Одлян, или Воздух свободы - [47]
В глазах Малика были слезы. Если в отряде он еще сдерживал их, то в тамбуре он им дал волю.
Глаз стоял и слушал, как на второй площадке плачет Малик. Глаз вышел на улицу, сел на лавочку и закурил.
За три года, проведенных в Одляне, Малику порядком отбили грудянку. И вот теперь ему надо освобождаться, а он не идет. Ему тяжело покидать Одлян, ему хочется побыть в Одляне еще с часок и поплакать. Надо еще немного побыть здесь — просит душа Малика, и он остается на площадке второго этажа.
Дежурный помощник начальника колонии приказал активу найти Малика и послать на вахту. Его же выпускать надо.
Только один Глаз знал, где Малик, но молчал.
Прошло около часа. Кто-то из воспитанников нашел Малика. Дпнк поднялся на площадку и сказал:
– Маликов, ну хватит, пошли,
Малик вытер рукавом слезы и медленно стал спускаться.
Дпнк шел рядом с Маликом и дружески хлопал его по плечу.
Арон Фогель пришел в колонию вместе с Глазом. Вел он себя робко, и его большие черные глаза таили в себе страх. Арона часто приглашали в воспитательскую.

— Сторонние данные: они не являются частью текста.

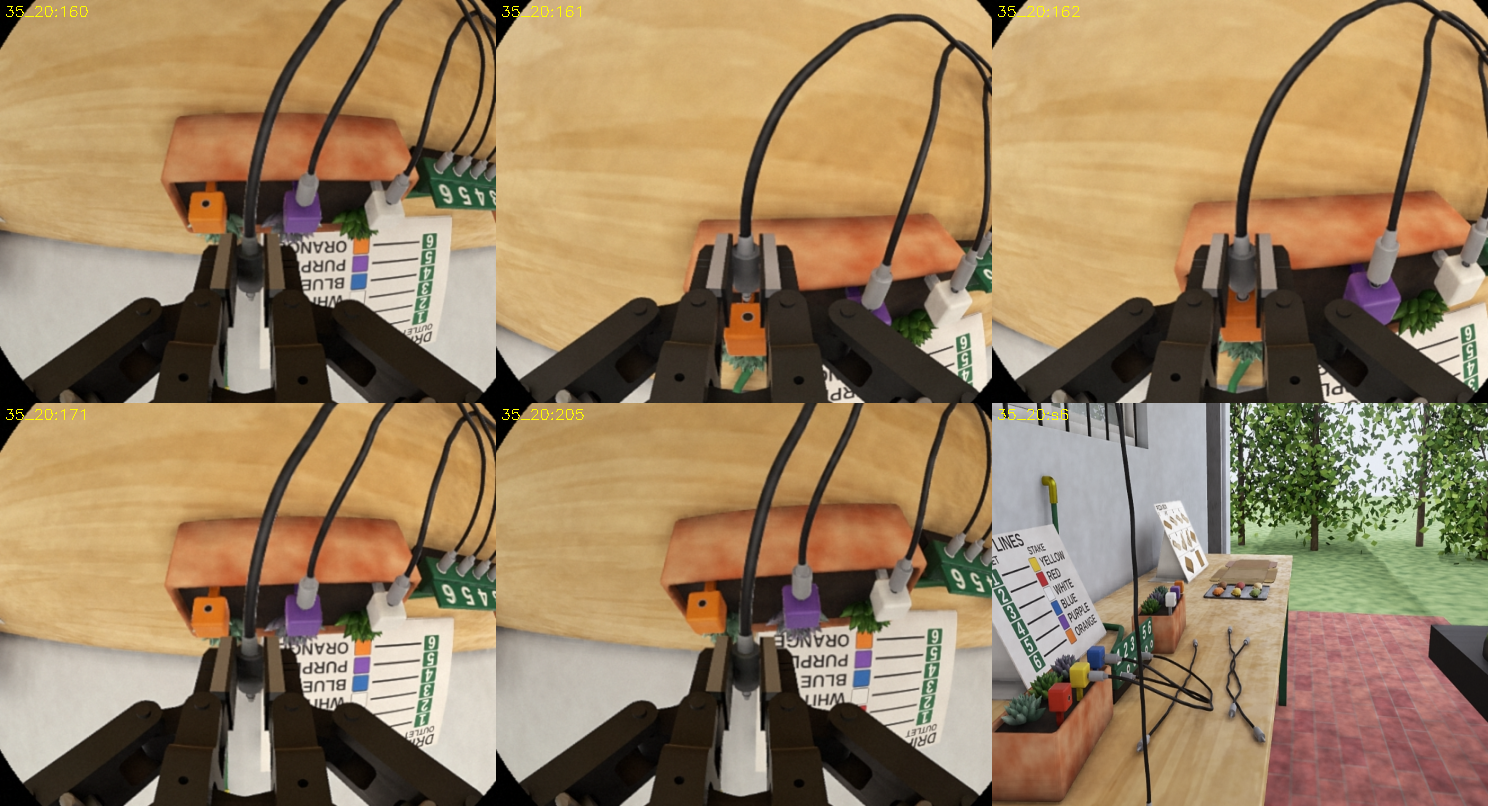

А воспитатели прямо-таки вокруг него крутились: если они сталкивались с ним в коридоре или на улице, то обязательно перекидывались хотя бы несколькими словами и улыбались. И Фогель всегда краснел. Он не ходил в наряды на столовую, и бугор его не дуплил. Но где бы Глаз ни сталкивался с Фогелем, он всегда видел в его больших черных глазах затаившийся страх.
5
Глаз решил ударить себя ножом на производстве, а сказать, что ударил парень. «Я скажу, что плохо его запомнил. Как увидел перед собой нож — напугался. Так что виновного не будет, а меня положат в больничку. С месяц хоть поваляюсь», — думал он.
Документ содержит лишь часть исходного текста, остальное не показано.